Motherhood

  • Calgon, take me away

    Oh my word have we had a week around here. The whining, the crying, the fit throwing have been legendary and Caroline has been even worse.

    Nothing like combining a long weekend road trip with a sinus infection and lack of sleep to come up with one bad cocktail. Speaking of which, I could really use one.

    Our day started this morning at the most ungodly hour of 5:20 a.m. and I am not kidding when I say that I started crying. Caroline has been such a bear this week that I was hoping for a reprieve until at least 6:30, but no such luck.

    So at 5:30, I put her in my bed and spent the next hour listening to her say that she’s thirsty, she needs Ernie, she needs her blanket. These are all things that she would have had access to had she been in her own bed by the way. Finally at 6:30, I turned on Higglytown Heroes and prayed those little Weeble Wobble wannabes would buy me at least another 30 minutes of sleep. Apparently, I was being a huge optimist.

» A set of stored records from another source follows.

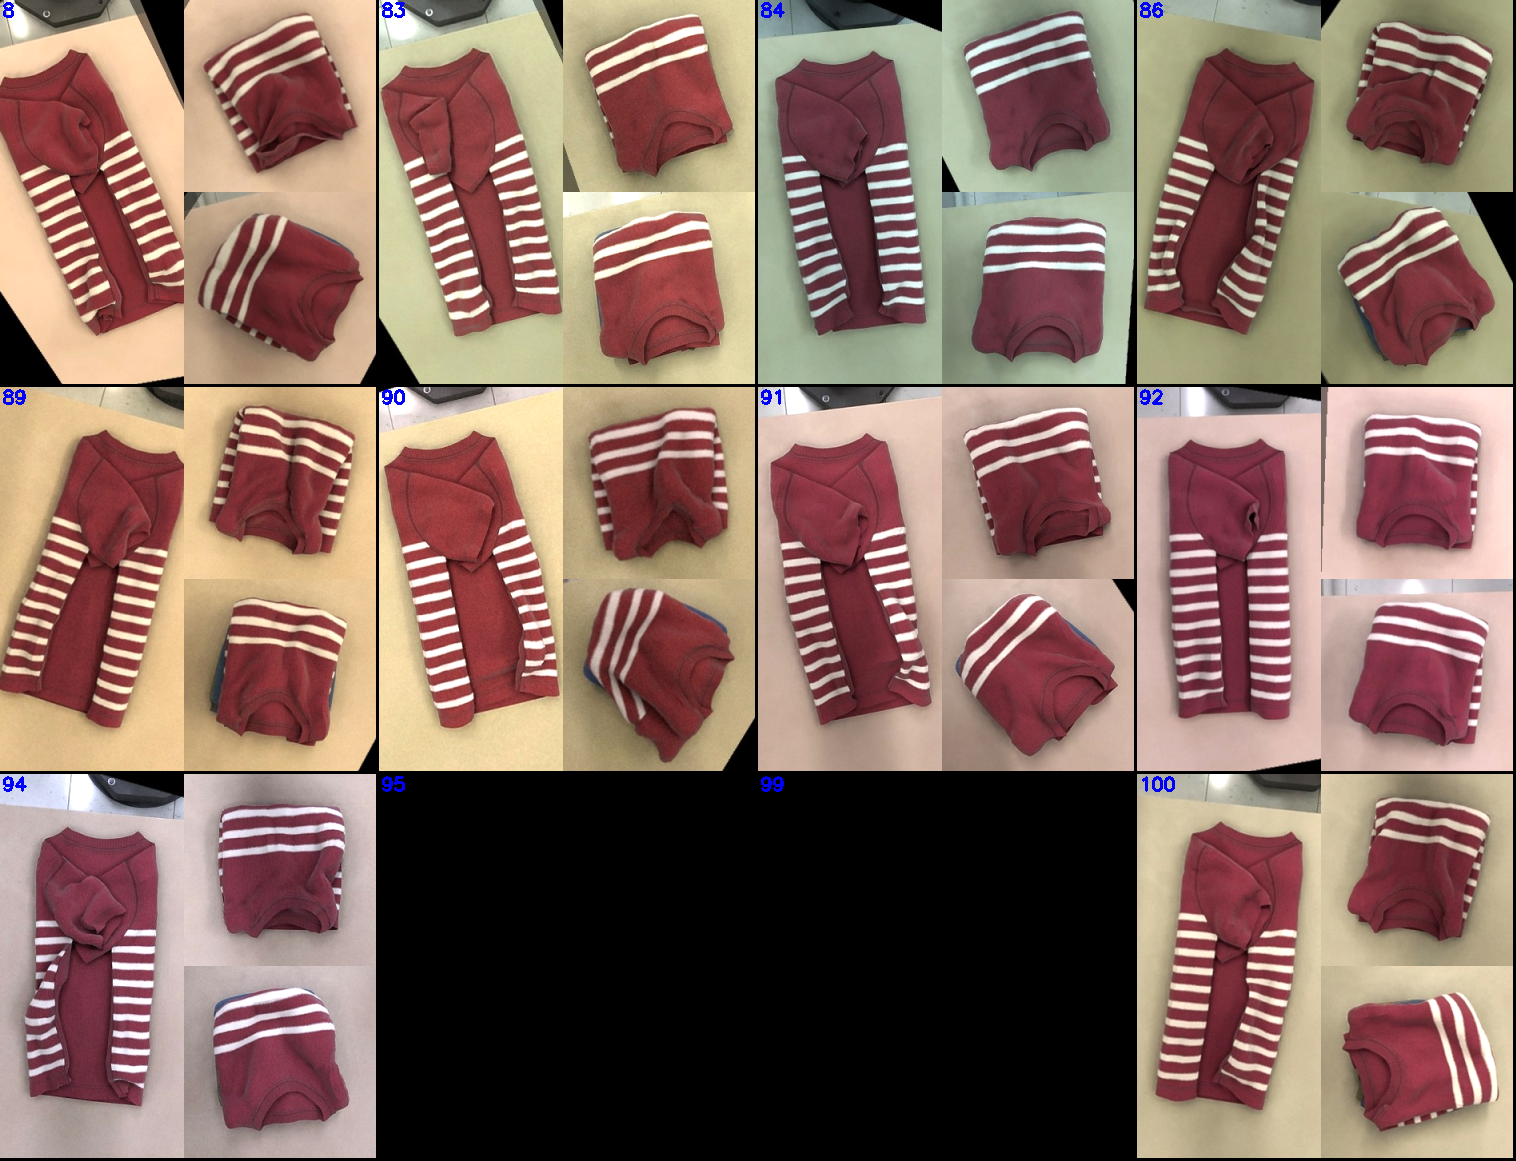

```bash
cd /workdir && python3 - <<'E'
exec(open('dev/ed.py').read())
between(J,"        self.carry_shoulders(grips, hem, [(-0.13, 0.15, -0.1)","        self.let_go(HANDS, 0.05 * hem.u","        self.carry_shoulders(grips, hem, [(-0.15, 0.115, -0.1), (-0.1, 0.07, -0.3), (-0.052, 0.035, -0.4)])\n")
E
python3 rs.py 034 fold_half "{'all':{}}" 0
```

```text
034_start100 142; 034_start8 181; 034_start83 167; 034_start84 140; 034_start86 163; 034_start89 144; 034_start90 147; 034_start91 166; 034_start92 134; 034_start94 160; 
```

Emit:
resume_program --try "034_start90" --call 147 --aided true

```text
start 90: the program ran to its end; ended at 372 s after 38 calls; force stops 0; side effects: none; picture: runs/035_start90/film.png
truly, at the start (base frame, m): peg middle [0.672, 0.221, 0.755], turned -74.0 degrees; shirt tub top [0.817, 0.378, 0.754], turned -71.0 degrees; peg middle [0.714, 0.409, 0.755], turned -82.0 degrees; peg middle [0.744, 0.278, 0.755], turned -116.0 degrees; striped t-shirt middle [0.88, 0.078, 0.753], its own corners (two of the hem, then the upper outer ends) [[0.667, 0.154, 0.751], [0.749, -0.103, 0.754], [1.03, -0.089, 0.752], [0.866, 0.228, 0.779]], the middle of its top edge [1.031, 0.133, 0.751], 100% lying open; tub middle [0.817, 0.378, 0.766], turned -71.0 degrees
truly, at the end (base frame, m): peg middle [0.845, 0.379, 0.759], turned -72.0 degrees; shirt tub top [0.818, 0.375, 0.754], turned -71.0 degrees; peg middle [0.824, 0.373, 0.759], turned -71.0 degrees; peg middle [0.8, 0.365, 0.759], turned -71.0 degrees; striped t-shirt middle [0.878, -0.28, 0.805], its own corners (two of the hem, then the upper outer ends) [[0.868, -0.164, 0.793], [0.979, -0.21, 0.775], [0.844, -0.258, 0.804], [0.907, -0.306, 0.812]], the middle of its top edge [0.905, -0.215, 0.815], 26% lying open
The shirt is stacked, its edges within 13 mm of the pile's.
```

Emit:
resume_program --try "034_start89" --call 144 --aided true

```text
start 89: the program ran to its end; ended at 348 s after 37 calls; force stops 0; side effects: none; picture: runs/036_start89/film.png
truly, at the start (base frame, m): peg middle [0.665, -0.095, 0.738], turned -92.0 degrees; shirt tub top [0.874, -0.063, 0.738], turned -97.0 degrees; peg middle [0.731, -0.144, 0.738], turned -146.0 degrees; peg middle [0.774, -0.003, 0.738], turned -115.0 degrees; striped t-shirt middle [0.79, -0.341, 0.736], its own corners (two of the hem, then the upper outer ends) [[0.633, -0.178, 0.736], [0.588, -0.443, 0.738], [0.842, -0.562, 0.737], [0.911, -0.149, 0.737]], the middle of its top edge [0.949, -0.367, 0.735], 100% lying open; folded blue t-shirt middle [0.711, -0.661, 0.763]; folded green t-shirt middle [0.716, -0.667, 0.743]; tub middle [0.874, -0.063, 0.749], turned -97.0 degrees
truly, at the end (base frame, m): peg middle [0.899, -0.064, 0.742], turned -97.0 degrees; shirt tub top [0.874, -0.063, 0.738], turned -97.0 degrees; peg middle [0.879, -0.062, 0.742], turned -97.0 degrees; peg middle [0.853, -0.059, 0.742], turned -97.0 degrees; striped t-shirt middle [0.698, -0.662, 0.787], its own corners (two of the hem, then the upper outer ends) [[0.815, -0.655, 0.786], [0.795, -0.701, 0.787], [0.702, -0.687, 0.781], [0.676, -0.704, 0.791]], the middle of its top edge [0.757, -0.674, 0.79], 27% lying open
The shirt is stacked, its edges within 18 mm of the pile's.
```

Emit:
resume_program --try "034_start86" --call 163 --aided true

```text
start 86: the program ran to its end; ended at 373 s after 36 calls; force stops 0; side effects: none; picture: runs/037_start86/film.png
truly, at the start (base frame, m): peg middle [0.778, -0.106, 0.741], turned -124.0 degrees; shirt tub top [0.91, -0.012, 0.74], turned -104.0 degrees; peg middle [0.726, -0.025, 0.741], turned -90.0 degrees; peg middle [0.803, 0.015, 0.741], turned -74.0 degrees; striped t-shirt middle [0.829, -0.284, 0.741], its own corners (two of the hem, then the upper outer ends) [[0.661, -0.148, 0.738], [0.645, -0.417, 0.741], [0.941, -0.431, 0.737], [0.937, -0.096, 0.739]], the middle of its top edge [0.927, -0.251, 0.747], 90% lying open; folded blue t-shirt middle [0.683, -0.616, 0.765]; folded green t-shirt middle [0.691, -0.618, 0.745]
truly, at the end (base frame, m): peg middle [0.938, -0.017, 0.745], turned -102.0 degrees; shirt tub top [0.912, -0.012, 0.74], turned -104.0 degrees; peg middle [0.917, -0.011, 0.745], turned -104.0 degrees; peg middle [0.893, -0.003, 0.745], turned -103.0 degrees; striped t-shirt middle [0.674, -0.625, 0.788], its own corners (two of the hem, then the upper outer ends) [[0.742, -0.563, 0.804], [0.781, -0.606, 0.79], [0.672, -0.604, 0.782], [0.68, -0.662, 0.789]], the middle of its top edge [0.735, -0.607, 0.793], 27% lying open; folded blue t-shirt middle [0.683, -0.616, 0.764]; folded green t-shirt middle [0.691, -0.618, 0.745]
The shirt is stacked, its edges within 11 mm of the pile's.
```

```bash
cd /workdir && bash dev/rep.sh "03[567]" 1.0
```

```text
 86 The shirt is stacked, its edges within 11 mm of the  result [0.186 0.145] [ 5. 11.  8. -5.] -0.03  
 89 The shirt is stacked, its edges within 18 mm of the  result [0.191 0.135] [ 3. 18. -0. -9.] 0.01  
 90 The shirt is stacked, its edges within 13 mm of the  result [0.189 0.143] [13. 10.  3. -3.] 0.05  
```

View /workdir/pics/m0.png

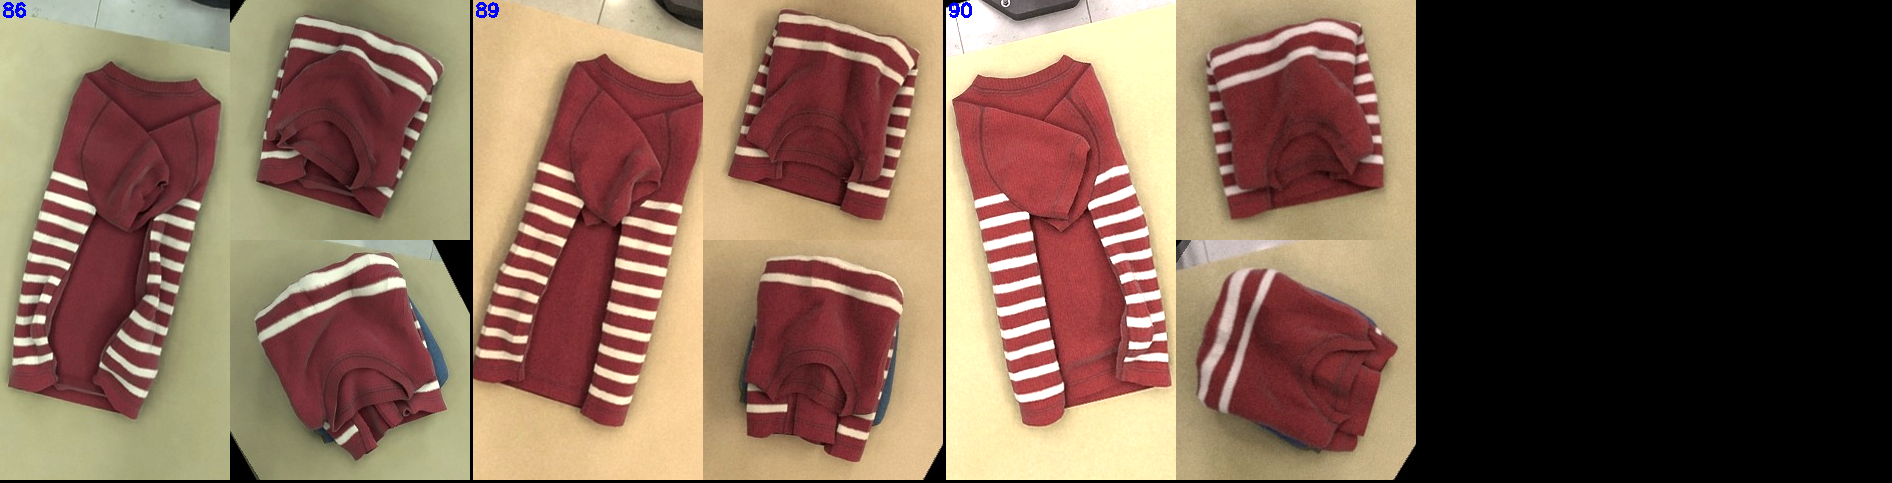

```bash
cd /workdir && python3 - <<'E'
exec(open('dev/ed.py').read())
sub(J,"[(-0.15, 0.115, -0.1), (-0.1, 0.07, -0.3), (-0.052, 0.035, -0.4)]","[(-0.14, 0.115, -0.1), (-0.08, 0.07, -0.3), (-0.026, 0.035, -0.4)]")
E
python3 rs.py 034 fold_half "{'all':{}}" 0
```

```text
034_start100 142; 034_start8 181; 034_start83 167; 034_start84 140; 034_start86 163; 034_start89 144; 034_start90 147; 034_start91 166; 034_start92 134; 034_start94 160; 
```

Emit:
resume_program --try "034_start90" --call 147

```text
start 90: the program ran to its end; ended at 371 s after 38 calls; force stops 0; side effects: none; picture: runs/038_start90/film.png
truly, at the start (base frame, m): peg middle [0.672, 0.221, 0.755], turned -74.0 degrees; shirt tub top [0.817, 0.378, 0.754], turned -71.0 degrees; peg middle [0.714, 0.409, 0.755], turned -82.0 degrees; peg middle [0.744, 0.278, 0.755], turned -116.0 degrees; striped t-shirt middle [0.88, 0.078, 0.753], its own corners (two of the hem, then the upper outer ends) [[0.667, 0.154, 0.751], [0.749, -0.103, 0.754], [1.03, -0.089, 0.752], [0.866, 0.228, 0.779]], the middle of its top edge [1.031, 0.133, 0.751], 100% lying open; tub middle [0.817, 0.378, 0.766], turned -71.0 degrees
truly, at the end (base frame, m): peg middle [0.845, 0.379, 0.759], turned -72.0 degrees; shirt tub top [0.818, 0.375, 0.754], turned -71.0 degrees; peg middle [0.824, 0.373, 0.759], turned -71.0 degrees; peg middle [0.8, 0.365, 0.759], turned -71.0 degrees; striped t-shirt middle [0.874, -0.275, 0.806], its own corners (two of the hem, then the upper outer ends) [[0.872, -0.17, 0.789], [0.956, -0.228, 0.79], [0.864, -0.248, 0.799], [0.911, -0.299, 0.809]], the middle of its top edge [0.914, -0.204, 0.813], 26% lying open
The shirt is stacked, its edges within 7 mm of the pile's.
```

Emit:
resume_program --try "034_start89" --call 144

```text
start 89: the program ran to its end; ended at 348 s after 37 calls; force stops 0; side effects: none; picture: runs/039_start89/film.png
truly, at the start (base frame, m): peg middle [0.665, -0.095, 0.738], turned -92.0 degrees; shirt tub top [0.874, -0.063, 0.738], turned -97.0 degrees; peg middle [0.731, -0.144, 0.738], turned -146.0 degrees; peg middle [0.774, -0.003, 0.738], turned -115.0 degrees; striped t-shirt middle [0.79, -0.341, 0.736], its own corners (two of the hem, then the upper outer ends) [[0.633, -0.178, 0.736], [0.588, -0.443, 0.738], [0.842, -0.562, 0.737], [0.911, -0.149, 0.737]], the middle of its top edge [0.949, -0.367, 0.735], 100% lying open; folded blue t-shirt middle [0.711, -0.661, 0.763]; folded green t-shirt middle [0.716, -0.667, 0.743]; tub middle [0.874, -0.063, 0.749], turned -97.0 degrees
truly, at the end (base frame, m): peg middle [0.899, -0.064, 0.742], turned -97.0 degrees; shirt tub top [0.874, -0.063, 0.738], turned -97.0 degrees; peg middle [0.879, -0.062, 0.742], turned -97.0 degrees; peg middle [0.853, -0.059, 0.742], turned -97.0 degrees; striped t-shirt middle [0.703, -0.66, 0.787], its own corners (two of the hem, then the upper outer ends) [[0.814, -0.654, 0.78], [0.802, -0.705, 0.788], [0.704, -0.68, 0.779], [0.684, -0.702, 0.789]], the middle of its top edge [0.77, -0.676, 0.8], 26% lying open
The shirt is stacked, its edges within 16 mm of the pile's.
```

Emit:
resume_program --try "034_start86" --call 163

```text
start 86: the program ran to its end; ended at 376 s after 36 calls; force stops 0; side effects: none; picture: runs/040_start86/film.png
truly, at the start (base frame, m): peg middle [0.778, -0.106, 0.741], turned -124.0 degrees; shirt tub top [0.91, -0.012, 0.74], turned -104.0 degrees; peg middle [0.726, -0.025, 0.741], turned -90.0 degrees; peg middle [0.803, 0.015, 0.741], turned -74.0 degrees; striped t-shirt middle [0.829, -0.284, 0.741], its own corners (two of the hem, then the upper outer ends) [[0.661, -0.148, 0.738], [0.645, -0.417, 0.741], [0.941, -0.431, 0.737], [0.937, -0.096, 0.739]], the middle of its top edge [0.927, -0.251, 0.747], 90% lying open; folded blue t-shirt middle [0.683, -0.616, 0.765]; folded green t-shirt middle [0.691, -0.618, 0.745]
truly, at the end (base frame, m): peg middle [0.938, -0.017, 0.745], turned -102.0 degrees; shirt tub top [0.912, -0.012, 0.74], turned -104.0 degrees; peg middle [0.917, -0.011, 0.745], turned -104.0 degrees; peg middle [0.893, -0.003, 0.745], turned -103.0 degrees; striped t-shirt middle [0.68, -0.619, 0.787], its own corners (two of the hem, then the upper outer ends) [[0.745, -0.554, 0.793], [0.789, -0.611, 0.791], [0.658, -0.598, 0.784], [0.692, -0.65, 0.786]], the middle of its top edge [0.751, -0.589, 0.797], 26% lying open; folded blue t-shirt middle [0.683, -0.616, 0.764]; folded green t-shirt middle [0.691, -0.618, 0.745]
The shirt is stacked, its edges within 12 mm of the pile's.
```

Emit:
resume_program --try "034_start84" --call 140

    I had agreed to keep Gulley’s boys this morning because she had to take her husband to a doctor’s appointment. Of course I had agreed to this last week when my own child was still a delight to be around the majority of the time and I didn’t have a lingering cold. But that Gulley, she is dependable and showed up bearing donuts, homemade chocolate chip cookies and a gift certificate for a pedicure. For that, I would’ve kept her boys for the whole week or well you know, the day.

    Jacks and Will were perfectly pleasant. Will even let me hold him and kiss his little baby fat cheeks which isn’t common for him and just thrilled me.

    About mid-morning, Caroline was in full meltdown mode. I sent her to timeout which then caused Will to start crying and then I looked at Jacks and his lip started to tremble as he said, “I just want to go to my house”. And I wanted to say “Yes, please let’s go to your house and leave this crazed, sleep deprived 3 year old here”.

    But I didn’t because that would be wrong.

    Instead I calmed everybody down and gave them each one of my precious homemade chocolate chip cookies that Gulley brought this morning. I even managed to hold in my rage when I noticed later that one of those cookies had been dropped on the floor with just one bite taken out of it by an unknown perpetrator.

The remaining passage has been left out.